Performance of Large Language Models in Numerical Versus Semantic Medical Knowledge: Cross-Sectional Benchmarking Study on Evidence-Based Questions and Answers

Abstract

Background: Clinical problem-solving requires processing of semantic medical knowledge, such as illness scripts, and numerical medical knowledge of diagnostic tests for evidence-based decision-making. As large language models (LLMs) show promising results in many aspects of language-based clinical practice, their ability to generate nonlanguage evidence-based answers to clinical questions is inherently limited by tokenization.

Objective: This study aimed to evaluate LLMs' performance on two question types: numeric (correlating findings) and semantic (differentiating entities), while examining differences within and between LLMs in medical aspects and comparing their performance to humans.

Methods: To generate straightforward multichoice questions and answers (Q and As) based on evidence-based medicine (EBM), we used a comprehensive medical knowledge graph (containing data from more than 50,000 peer-reviewed studies) and created the EBM questions and answers (EBMQAs). EBMQA comprises 105,222 Q and As, categorized by medical topics (eg, medical disciplines) and nonmedical topics (eg, question length), and classified into numerical or semantic types. We benchmarked a dataset of 24,000 Q and As on two state-of-the-art LLMs, GPT-4 (OpenAI) and Claude 3 Opus (Anthropic). We evaluated the LLM's accuracy on semantic and numerical question types and according to sublabeled topics. In addition, we examined the question-answering rate of LLMs by enabling them to choose to abstain from responding to questions. For validation, we compared the results for 100 unrelated numerical EBMQA questions between six human medical experts and the two language models.

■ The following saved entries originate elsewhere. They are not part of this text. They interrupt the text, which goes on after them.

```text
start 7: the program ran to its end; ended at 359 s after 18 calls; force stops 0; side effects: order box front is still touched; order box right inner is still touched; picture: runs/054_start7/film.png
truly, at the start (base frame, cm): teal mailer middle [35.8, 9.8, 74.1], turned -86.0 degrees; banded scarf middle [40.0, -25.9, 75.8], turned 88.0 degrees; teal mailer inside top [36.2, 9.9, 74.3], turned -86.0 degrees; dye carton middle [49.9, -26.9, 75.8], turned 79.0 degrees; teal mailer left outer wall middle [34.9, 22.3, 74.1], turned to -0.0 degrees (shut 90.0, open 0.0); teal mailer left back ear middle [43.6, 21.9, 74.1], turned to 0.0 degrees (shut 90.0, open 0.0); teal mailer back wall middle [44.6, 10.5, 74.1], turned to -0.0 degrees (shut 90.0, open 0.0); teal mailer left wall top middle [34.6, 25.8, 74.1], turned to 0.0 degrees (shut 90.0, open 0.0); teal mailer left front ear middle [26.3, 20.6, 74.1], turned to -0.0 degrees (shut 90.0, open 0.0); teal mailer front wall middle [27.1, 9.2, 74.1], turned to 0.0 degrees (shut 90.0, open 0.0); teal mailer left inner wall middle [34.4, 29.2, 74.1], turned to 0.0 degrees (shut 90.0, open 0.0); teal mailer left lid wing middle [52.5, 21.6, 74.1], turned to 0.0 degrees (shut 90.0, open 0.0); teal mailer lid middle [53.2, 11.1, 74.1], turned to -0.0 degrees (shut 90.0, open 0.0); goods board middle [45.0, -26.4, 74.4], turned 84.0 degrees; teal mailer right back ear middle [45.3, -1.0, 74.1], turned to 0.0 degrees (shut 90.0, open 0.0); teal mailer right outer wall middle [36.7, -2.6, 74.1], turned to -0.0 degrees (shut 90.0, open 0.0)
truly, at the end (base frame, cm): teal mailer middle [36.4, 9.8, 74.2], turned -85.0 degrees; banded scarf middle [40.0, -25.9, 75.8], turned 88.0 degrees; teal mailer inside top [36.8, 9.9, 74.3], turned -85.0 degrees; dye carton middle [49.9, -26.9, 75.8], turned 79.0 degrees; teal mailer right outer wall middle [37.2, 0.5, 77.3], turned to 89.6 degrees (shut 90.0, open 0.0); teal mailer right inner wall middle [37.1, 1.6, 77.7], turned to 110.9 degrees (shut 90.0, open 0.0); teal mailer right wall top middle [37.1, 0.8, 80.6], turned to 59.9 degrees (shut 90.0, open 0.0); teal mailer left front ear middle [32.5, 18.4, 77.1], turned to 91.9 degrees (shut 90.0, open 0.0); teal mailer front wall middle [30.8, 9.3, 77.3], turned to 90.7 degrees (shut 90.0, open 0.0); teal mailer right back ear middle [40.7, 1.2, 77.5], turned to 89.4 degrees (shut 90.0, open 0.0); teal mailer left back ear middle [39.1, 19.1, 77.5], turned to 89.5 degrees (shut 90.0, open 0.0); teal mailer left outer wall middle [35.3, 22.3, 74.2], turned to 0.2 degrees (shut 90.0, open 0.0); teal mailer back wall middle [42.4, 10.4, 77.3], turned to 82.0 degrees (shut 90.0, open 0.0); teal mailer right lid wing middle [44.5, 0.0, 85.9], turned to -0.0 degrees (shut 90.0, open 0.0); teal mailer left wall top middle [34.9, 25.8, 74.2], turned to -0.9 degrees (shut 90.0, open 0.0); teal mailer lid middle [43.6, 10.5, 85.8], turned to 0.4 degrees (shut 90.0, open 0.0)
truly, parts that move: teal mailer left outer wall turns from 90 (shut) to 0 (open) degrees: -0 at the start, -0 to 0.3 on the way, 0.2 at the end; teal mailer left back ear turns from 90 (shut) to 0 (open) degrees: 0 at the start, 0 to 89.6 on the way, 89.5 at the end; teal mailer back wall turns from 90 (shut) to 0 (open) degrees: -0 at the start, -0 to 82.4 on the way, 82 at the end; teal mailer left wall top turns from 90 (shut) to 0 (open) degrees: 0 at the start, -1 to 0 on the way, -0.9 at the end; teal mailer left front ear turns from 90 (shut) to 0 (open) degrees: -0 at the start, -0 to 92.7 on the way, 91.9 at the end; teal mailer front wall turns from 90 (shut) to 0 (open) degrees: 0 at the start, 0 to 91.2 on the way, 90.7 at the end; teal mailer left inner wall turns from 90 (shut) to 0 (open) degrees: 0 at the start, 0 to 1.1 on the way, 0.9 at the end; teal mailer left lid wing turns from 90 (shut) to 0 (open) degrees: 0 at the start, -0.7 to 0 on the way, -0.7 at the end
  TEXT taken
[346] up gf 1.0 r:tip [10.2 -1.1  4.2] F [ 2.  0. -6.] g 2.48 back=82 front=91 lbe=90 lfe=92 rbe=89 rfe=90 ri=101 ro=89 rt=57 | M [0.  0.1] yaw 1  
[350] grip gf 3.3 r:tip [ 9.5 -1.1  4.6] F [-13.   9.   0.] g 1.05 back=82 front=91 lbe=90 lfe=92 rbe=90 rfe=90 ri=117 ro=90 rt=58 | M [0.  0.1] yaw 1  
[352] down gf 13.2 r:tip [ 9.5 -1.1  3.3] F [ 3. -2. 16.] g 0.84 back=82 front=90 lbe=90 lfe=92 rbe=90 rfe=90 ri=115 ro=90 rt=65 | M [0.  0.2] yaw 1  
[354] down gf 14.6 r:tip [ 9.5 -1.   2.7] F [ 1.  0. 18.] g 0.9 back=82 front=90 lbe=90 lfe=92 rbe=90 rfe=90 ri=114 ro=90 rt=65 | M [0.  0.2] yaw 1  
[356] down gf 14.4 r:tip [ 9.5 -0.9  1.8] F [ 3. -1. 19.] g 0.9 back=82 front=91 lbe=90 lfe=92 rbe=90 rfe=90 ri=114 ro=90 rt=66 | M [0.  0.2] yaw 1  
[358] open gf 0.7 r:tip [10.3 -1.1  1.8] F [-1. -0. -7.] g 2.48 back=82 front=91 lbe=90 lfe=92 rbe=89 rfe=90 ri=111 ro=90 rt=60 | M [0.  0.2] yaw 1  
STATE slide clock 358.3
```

Results: In an analysis of 24,542 Q and As, Claude 3 and GPT-4 performed better on semantic Q and As (68.7%, n=1593 and 68.4%, n=1709), respectively. Then on numerical Q and As (61.3%, n=8583 and 56.7%, n=12,038), respectively, with Claude 3 outperforming GPT-4 in numeric accuracy (P<.001). A median accuracy gap of 7% (IQR 5%-10%) was observed between the best and worst sublabels per topic, with different LLMs excelling in different sublabels. Focusing on Medical Discipline sublabels, Claude 3 performed well in neoplastic disorders but struggled with genitourinary disorders (69%, n=676 vs 58%, n=464; P<.0001), while GPT-4 excelled in cardiovascular disorders but struggled with neoplastic disorders (60%, n=1076 vs 53%, n=704; P=.0002). Furthermore, humans (82.3%, n=82.3) surpassed both Claude 3 (64.3%, n=64.3; P<.001) and GPT-4 (55.8%, n=55.8; P<.001) in the validation test. Spearman correlation between question-answering and accuracy rate in both Claude 3 and GPT-4 was insignificant (ρ=0.12, P=.69; ρ=0.43, P=.13).

Conclusions: Both LLMs excelled more in semantic than numerical Q and As, with Claude 3 surpassing GPT-4 in numerical Q and As. However, both LLMs showed inter- and intramodel gaps in different medical aspects and remained inferior to humans. In addition, their ability to respond or abstain from answering a question does not reliably predict how accurately they perform when they do attempt to answer questions. Thus, their medical advice should be addressed carefully.

Keywords: benchmark; dataset; evidence-based medicine; large language models; questions and answers.

Figure 1.. Flowchart of the study: from Kahun's knowledge graph, which references source, target, and background as edges of the graph (1-2), to the evidence-based medicine question and answer dataset and the large language model benchmarking (3-4), which includes both numeric and semantic questions and answers.